Holy Week is a week of tears for Christians. It is a hard week, appearing to culminate in what we commemorate as Good Friday, the whipping, the stripping of clothes and dignity, the mocking, and finally, the crucifixion of our beloved Saviour.
It is a day for weeping! The Gospel accounts are confronting. But we have information the disciples did not know or understand on that dark day nearly 2000 years ago. We know how the story continues.
Many people will live their lives as Christians always inhabiting that uncertainty of Easter Saturday.
It is easy for us to forget about the in-between day as we look to celebrate the Risen Lord. To be able to proclaim with our fellow worshippers, “Jesus has risen … He has risen indeed.”
However, I would like to suggest that Easter Saturday is a very important day, and that many people will live their lives as Christians always inhabiting the uncertainty of Easter Saturday. I am wiped clean, beloved and filled with God’s grace. I am made whole – a new creation. But if this is the spiritual truth, that does not mean it is the lived experience for everyone.
There are some traumas that cannot be set aside. Memories that are seared deeply into a person’s psyche. Traumas such as child sex abuse. Post-traumatic stress disorder brought on by psychological wounds caused by war or an environmental disaster or other shocking events, such as the death of a child.
American theologian Shelly Rambo has written about this in a book titled Spirit and Trauma, A Theology of Remaining. The research, analysis and questions she poses – and seeks to unpack – are profound. She writes: “In the aftermath of trauma, death and life no longer stand in opposition. Instead, death haunts life.” She asks the reader to think about what this means.
“The challenge for those who experience trauma is to move in a world in which the boundaries and parameters of life and death no longer seem to hold, to provide meaning. The challenge for those who take seriously the problem of trauma is to witness trauma in all of its complexities – to account for the ongoing experience of death in life. The challenge, for both, is to forge a path of healing amid all of the complexities.” And so Rambo asks, “Can theology witness to what remains?”

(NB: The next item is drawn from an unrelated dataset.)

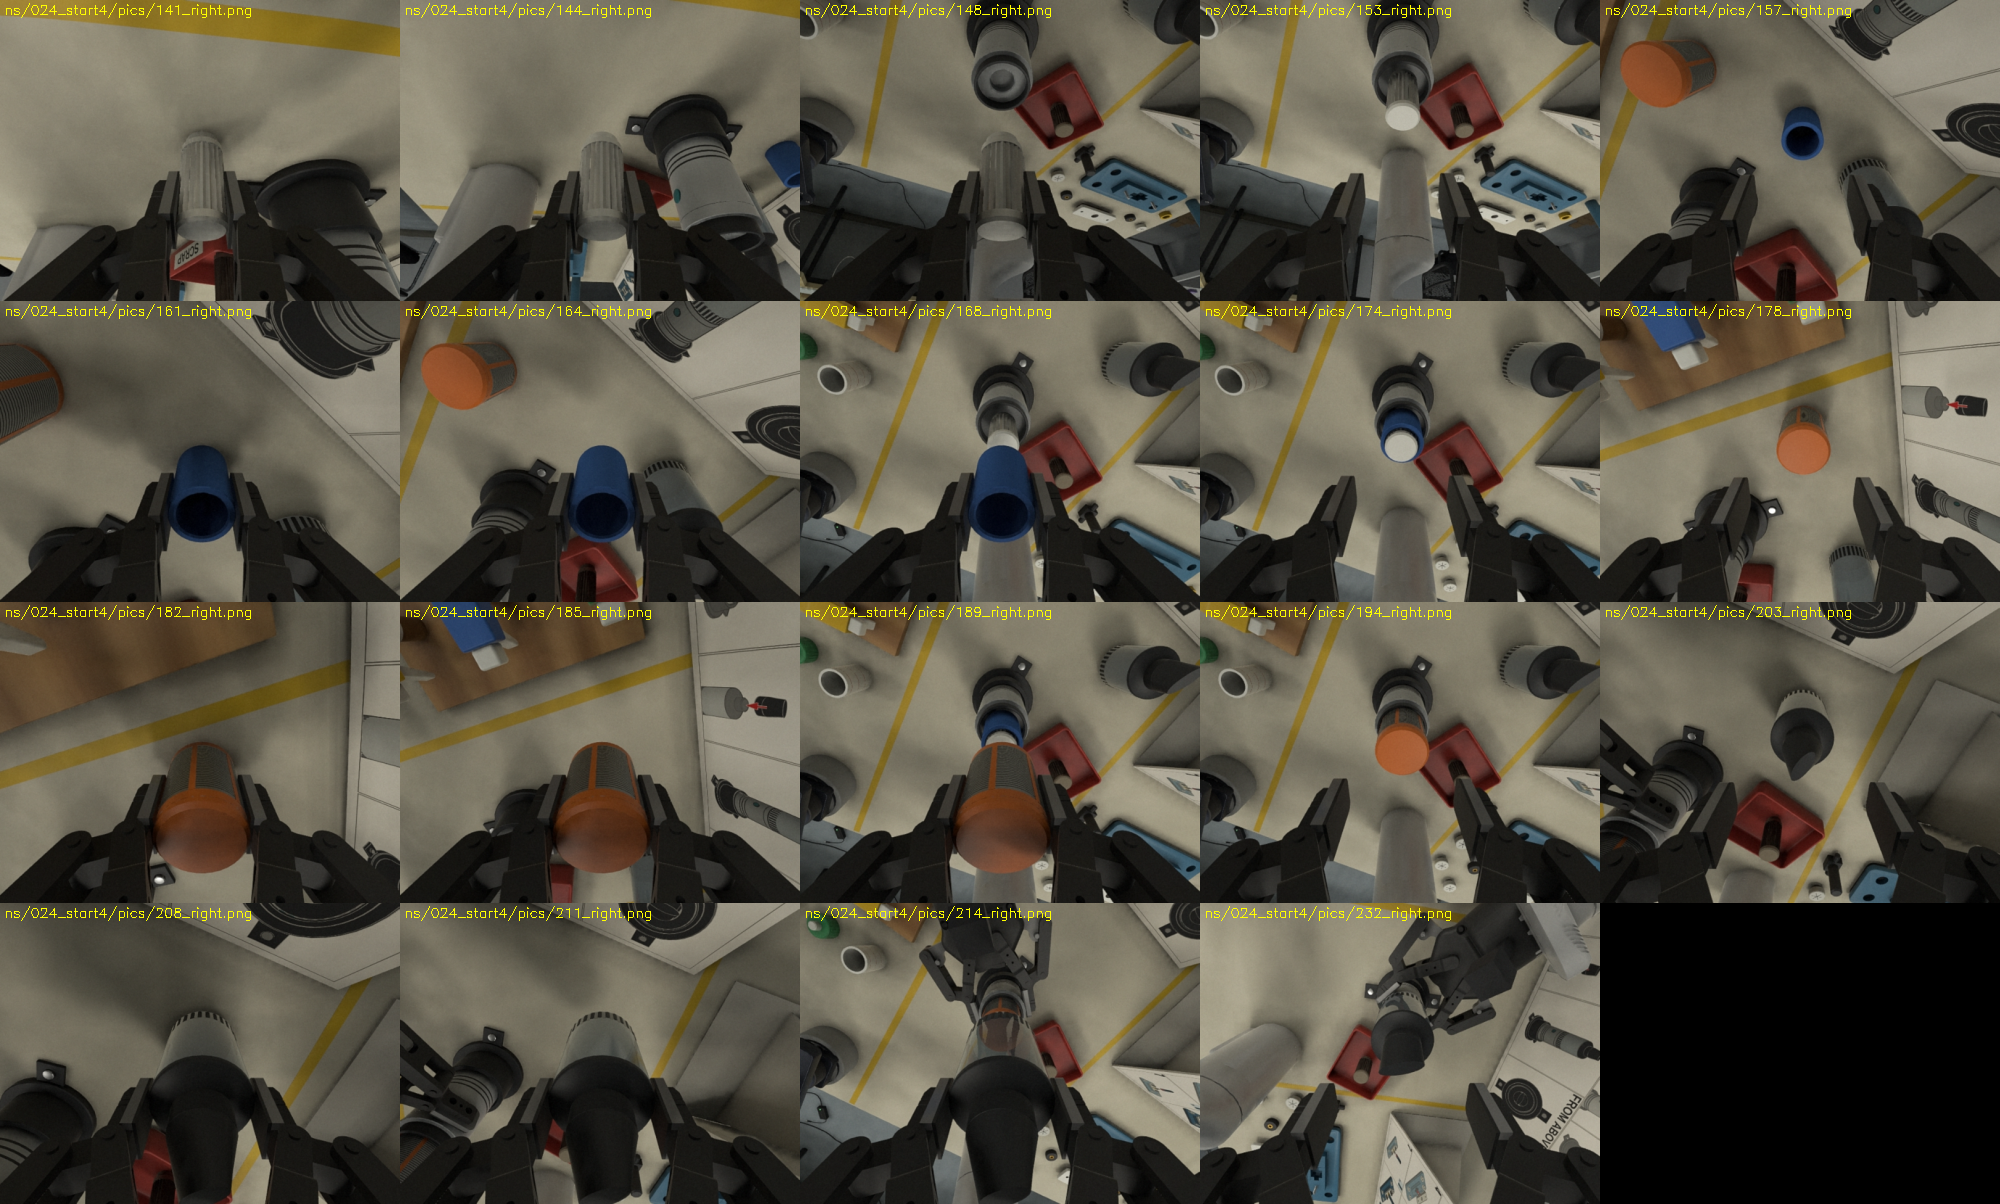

For our theology and understanding of God to hold through the deep tragedies … it needs to be able to sit in the in-between.
For our theology and understanding of God to hold through the deep tragedies, pain and brokenness that for some will never go away, it needs to be able to sit in the in-between. That is the place the disciples were forced to inhabit on that dark day after their Messiah died, broken and bloody. Nothing triumphant about his death, and yet they thought he was their Lord.
That day, they hid in an upper room. Lost. Confused. Alone, despite being together. How could they share their common grief when their own heart was broken? What had they given their last three years to? Were they deceived? Was it all for nothing?
Then, think about that in-between day for Jesus. What do we know about this time? We say in the Apostles’ Creed: “He descended into hell and on the third day, he rose again from the dead and ascended into heaven.” We don’t often think about that first part. Jesus was exposed to horrors we cannot even imagine. But most of all, he was apart from God the Father. That is the space Jesus inhabited before Mary and the disciples found the empty tomb the following day.
He too was damaged, his scars clearly visible.
Jesus descended into hell, physically broken. He had a significant wound in his side. He had suffered excruciating pain as his body hung on the cross, his nailed and bleeding hands taking the weight of his body.
When he rose from the dead, when he met Mary, when he walked the road to Emmaus unrecognised by his two companions, when he entered the locked room, Jesus was different. He too was damaged, his scars clearly visible.
Have you considered the role of the so-called “doubting Thomas” in ways other than that he questioned whether this Jesus was the same man he had seen nailed on a cross, whose blood had separated, indicative of a body without a heartbeat? It is challenging to those who dare to doubt, to contemplate that Jesus carried those visible wounds – in the side and the hands – as the risen Saviour who had defeated death.
This knowledge can offer great comfort to those who have suffered significant trauma, trauma that leaves an invisible or visible mark on a person. It is also the power of Easter Saturday, the in-between day.
Churches need to find some space and language that gives room for this brokenness and pain.
For some Christians, their life on earth will remain in Easter Saturday. They know Jesus has risen, but the darkness of their life can overshadow the hope that they intellectually know is found in Christ. Christians who know they are loved by God, but due to their life circumstances, each day is a struggle.
Their scars are deep and no amount of scrubbing will make them feel renewed. Churches need to find some space and language that gives room for this brokenness and pain. We are all imperfect; some just hide it better.
The Psalms, Lamentations and Ecclesiastes remind us that God inhabits despair as much as shouts of praise and wonder. When we invite God into our own dark and broken hearts, into our own hidden in-between day, we will start to unfold a relationship with our Heavenly Father deeper than we could ever have imagined. For that is the place the broken Christ – who first descended to hell, rose with the scars of his earthly experience and returned to God’s side – invites us to be.